Ukraine, the matrix of free nations
Another element of understanding that I tried to present in Our War lay in what might be called the Ukrainian model of free nation-building. Of course, we can all find fault with Ukraine, which is not, in its entirety, a perfect country. Like any other, it has its collaborators, its traitors and its corrupt. But the uprising of a people, first in Maidan, then with weapons in hand since February 24, 2022, and the way it has reworked its history, says a great deal not only about the uniqueness of its people, but also about what a nation represents in the 21st century when it once again forges its specific character with the colors of freedom.

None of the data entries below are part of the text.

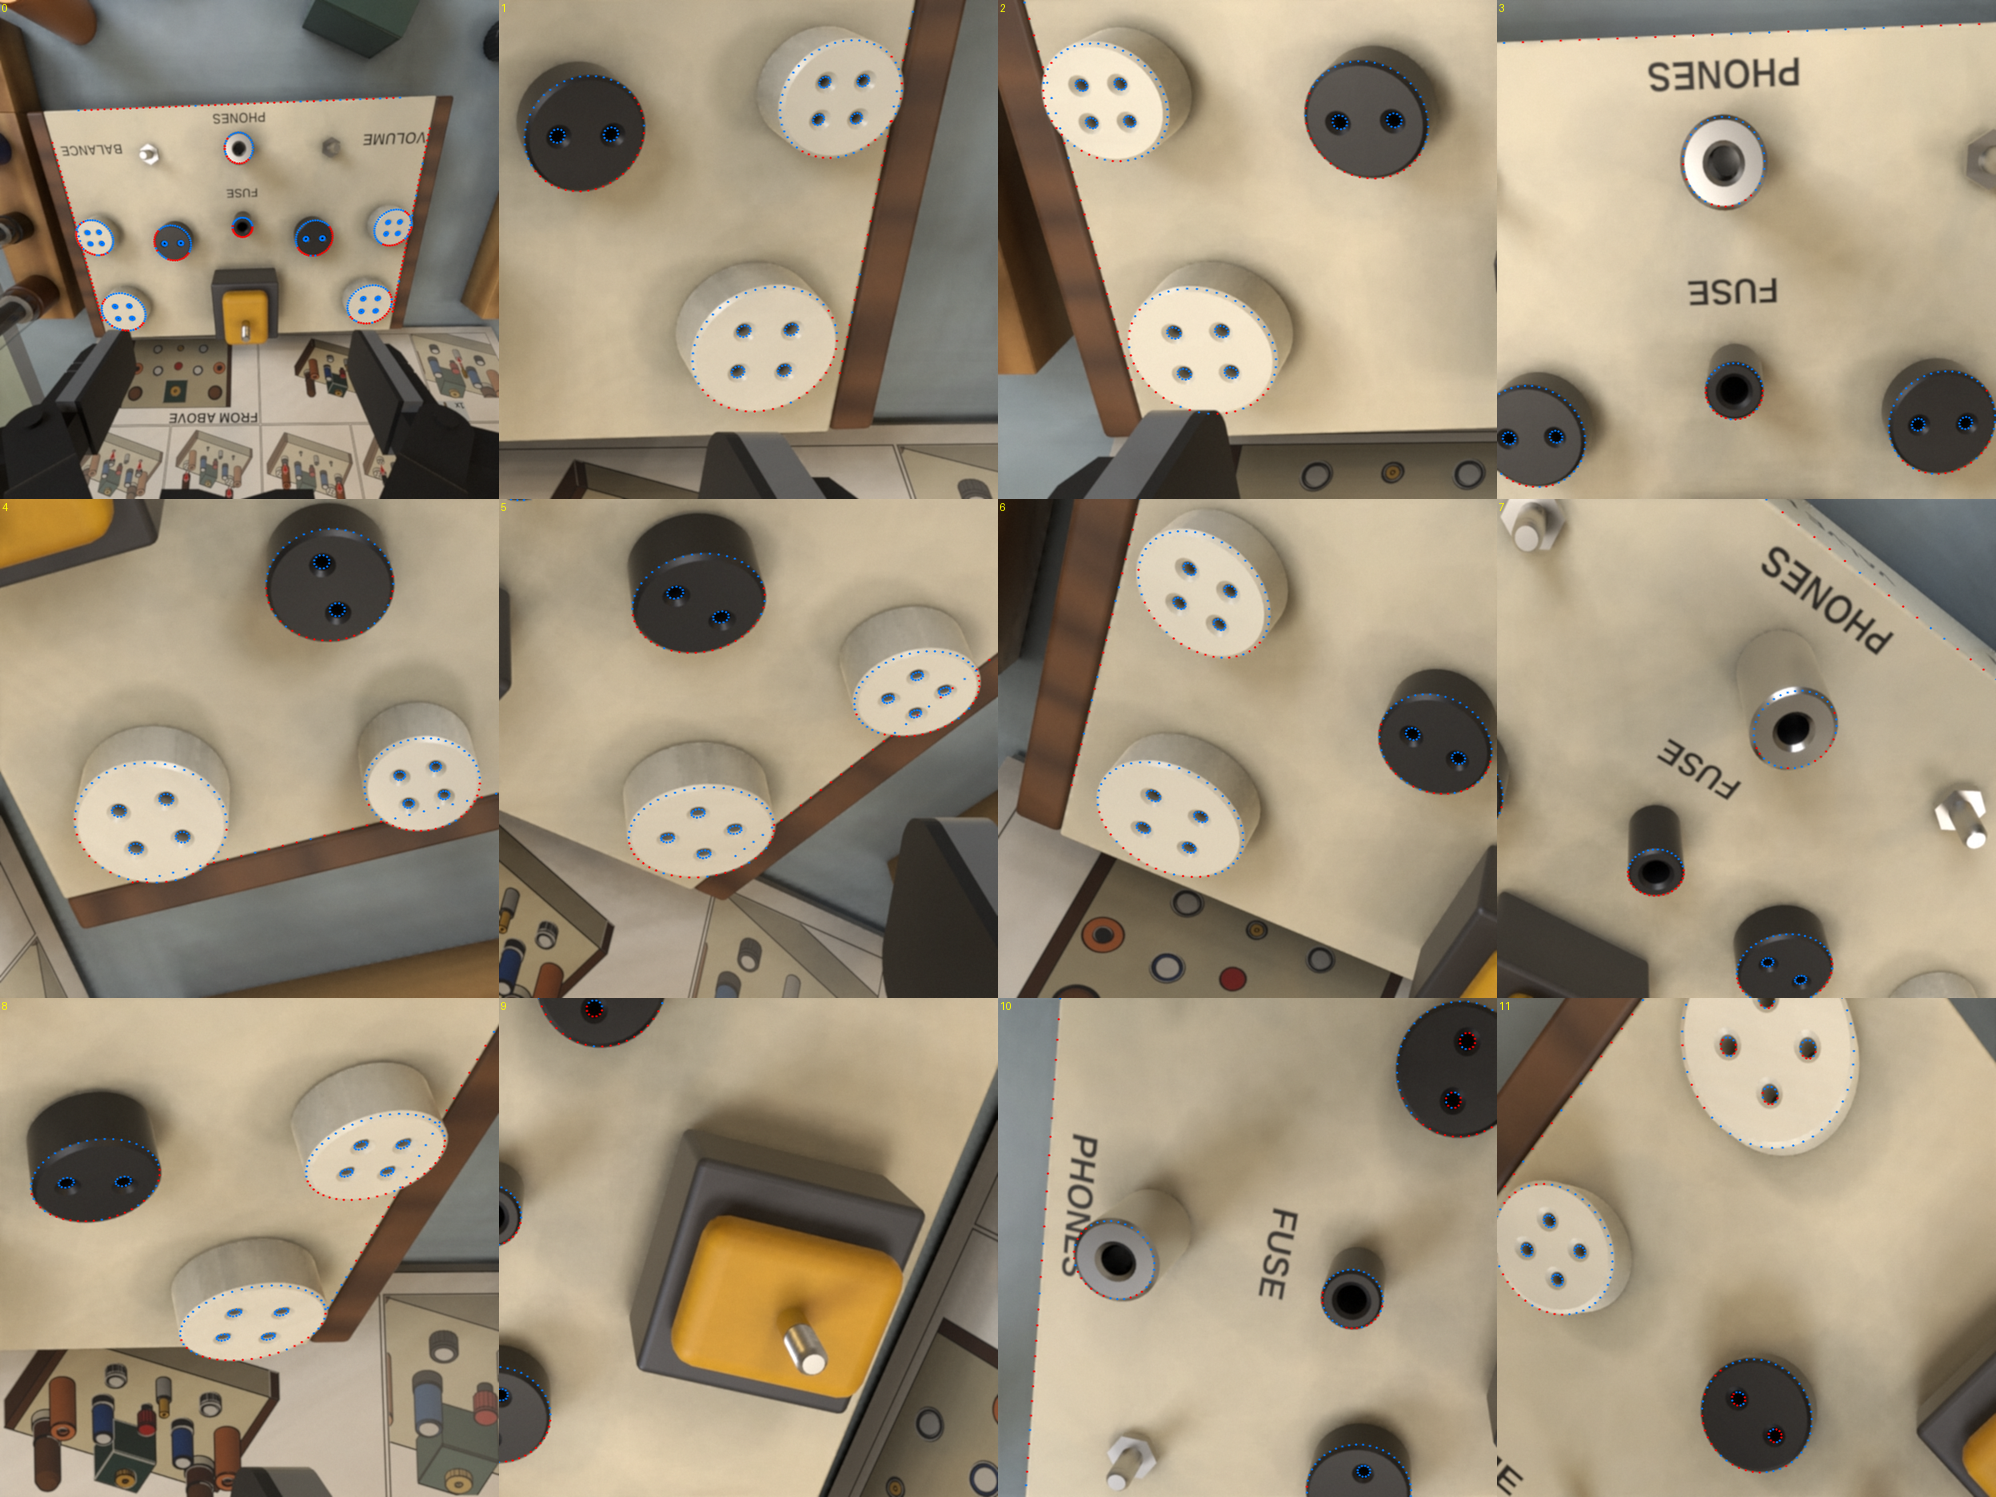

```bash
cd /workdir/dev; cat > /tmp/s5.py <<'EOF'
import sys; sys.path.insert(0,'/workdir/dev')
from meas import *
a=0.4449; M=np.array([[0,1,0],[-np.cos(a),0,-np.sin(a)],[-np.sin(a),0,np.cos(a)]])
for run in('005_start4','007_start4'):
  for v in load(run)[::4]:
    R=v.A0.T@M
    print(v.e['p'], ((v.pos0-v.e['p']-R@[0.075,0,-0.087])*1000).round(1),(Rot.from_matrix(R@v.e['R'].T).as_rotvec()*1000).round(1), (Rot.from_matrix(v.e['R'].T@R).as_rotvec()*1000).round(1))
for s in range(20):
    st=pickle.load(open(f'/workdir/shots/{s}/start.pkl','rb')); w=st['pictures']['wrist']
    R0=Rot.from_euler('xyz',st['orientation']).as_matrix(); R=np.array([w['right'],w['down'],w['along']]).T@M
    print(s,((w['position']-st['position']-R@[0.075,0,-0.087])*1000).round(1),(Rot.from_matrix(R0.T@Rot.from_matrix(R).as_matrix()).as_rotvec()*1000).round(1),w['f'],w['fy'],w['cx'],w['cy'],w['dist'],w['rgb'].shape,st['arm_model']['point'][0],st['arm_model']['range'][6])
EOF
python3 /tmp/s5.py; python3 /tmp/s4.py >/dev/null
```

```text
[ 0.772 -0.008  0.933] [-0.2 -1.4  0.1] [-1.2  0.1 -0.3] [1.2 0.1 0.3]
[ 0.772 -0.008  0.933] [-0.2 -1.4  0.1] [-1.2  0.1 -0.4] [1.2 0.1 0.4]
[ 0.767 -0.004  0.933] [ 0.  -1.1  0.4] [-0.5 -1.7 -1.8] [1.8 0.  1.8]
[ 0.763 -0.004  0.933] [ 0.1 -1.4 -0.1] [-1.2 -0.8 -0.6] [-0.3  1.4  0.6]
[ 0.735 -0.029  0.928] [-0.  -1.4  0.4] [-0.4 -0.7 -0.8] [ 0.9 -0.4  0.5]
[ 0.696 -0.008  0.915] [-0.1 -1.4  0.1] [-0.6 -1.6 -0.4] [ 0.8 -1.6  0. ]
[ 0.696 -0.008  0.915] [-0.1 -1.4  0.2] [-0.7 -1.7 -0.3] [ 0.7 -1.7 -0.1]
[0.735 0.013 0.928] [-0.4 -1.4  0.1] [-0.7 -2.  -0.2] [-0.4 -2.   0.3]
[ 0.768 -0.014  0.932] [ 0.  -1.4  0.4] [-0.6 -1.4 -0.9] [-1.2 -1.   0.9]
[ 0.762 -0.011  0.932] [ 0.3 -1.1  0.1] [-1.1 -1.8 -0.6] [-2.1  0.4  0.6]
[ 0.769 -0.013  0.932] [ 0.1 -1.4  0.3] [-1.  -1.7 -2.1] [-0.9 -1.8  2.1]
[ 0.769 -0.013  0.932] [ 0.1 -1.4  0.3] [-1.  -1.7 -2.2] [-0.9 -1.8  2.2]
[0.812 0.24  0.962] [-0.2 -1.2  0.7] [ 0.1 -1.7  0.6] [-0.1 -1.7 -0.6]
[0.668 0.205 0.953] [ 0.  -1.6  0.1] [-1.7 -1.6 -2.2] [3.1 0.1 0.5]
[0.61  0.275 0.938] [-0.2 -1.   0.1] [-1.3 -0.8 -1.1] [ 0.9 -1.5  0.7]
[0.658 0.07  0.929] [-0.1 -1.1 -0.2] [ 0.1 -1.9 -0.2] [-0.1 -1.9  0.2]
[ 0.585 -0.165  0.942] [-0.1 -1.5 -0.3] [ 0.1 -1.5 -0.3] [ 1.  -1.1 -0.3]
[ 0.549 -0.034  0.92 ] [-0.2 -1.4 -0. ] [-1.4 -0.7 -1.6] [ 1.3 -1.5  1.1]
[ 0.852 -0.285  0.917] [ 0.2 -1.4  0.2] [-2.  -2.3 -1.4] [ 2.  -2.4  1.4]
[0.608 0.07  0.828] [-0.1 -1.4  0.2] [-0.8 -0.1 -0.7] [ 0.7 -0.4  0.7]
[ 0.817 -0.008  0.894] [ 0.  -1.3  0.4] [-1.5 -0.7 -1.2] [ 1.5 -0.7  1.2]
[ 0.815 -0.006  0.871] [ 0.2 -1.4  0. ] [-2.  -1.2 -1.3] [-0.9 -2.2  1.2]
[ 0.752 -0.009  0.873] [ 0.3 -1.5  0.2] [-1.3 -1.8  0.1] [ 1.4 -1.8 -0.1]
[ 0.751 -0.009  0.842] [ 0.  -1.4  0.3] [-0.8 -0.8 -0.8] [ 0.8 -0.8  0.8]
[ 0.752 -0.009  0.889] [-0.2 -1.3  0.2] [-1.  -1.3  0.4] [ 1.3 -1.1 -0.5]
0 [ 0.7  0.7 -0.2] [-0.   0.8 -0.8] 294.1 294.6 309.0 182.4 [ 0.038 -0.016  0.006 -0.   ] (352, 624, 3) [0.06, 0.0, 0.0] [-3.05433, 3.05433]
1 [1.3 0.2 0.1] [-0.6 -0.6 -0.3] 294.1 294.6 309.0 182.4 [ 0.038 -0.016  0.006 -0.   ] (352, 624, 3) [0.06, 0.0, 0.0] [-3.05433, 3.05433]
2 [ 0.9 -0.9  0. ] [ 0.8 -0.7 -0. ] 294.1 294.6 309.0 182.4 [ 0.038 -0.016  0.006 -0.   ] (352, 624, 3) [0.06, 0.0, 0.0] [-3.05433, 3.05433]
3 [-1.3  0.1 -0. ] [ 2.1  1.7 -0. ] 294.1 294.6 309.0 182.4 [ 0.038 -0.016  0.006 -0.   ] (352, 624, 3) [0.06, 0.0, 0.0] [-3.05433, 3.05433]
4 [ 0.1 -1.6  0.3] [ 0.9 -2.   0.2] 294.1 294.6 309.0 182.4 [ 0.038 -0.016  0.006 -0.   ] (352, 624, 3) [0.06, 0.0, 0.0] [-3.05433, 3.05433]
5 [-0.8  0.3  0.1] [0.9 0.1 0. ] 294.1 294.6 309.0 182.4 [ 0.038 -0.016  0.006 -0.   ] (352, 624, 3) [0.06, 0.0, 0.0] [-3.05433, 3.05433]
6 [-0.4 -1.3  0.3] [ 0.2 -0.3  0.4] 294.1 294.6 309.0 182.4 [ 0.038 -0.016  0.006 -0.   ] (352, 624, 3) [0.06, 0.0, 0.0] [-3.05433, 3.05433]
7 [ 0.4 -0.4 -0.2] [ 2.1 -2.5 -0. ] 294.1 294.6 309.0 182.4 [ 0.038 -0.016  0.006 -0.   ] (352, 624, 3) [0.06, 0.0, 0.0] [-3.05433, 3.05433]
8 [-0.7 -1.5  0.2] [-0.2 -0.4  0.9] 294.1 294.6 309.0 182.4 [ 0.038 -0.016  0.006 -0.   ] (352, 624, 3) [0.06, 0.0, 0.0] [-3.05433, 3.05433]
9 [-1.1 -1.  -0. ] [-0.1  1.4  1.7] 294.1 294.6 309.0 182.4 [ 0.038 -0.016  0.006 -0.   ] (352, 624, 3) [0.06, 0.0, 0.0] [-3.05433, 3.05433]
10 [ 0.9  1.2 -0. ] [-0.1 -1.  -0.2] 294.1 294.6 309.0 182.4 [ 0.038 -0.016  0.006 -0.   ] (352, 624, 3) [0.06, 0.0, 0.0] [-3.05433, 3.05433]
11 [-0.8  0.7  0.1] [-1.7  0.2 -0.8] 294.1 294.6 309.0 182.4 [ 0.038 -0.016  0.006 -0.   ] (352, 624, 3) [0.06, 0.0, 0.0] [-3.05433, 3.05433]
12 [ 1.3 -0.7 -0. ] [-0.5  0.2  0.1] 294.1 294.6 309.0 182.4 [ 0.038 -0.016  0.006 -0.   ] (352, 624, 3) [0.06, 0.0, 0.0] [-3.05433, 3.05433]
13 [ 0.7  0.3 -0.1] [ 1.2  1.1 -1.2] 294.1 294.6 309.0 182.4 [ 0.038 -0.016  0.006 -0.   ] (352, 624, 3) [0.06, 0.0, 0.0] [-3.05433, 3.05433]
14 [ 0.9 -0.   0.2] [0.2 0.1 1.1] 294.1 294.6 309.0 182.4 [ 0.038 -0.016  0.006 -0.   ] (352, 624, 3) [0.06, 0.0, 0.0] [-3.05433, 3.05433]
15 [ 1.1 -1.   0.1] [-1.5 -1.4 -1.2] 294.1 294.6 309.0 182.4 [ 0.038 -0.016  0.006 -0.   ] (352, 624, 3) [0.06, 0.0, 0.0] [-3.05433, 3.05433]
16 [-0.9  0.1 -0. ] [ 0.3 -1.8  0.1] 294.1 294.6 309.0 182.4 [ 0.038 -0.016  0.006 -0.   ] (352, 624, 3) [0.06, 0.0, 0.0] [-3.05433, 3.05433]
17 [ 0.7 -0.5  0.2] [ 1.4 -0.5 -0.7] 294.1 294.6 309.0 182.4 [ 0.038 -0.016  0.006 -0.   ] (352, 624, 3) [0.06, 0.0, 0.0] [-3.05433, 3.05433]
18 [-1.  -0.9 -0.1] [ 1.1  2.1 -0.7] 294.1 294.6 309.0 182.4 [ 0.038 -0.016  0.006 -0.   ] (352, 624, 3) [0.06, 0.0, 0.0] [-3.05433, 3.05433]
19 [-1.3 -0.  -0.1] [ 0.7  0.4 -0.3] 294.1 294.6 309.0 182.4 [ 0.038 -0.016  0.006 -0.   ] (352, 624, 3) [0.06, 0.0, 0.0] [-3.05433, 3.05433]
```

Ukraine not only rejects any reference to an “ethnic nation”, precisely because it was forged under the auspices of diversity, but also because freedom is incompatible with such a notion forged by the Russian regime and nationalisms of all kinds. On the contrary, it defines itself as a “political nation”, i.e. a nation that is great for its struggle, its ideals and its wider membership of a set of principles embodied in Europe. It has become the European nation par excellence.
No one will dispute the sincerity of the admiration most democratic leaders have for the Ukrainians and the struggle embodied by President Zelenskyy. But this insurrection for freedom also seems to disturb them. Firstly, because in a way it reminds them of their own fragility in defending democracy and the values of law and justice. Secondly, because they had done everything in their power to ensure that this historical reality, which also concerns other peoples (Syria, Belarus, Hong Kong, etc.), was somehow buried under the indistinct magma of geopolitics. They remain somewhat embarrassed by these troublemakers, who remind them of their unfulfilled commitments to free peoples. Finally, because these same Western leaders continue to read the world through geographical groupings dominated by states—often authoritarian, even dictatorial—and not through a plurality of peoples shaking off the trappings of empire. Driven by the illusory cult of stability, which I set out to dismantle in Our War, they continue to pay suicidal reverence to the strongest. Perhaps it should be added that they are uncomfortable with the emergence of a nation, which they equate with nationalism, without realizing that it has nothing to do with nationalism, because it is driven by a nation and not by a ruling clique that uses nationalism to consolidate its power. It’s all the more paradoxical that they continue to be unwilling to confront real nationalisms, those that invoke the ethnic nation to enslave their own people and others.
Our War is all about the necessary conceptual revision that needs to be undertaken. Almost seven months after the publication of this book, the process is still in its infancy.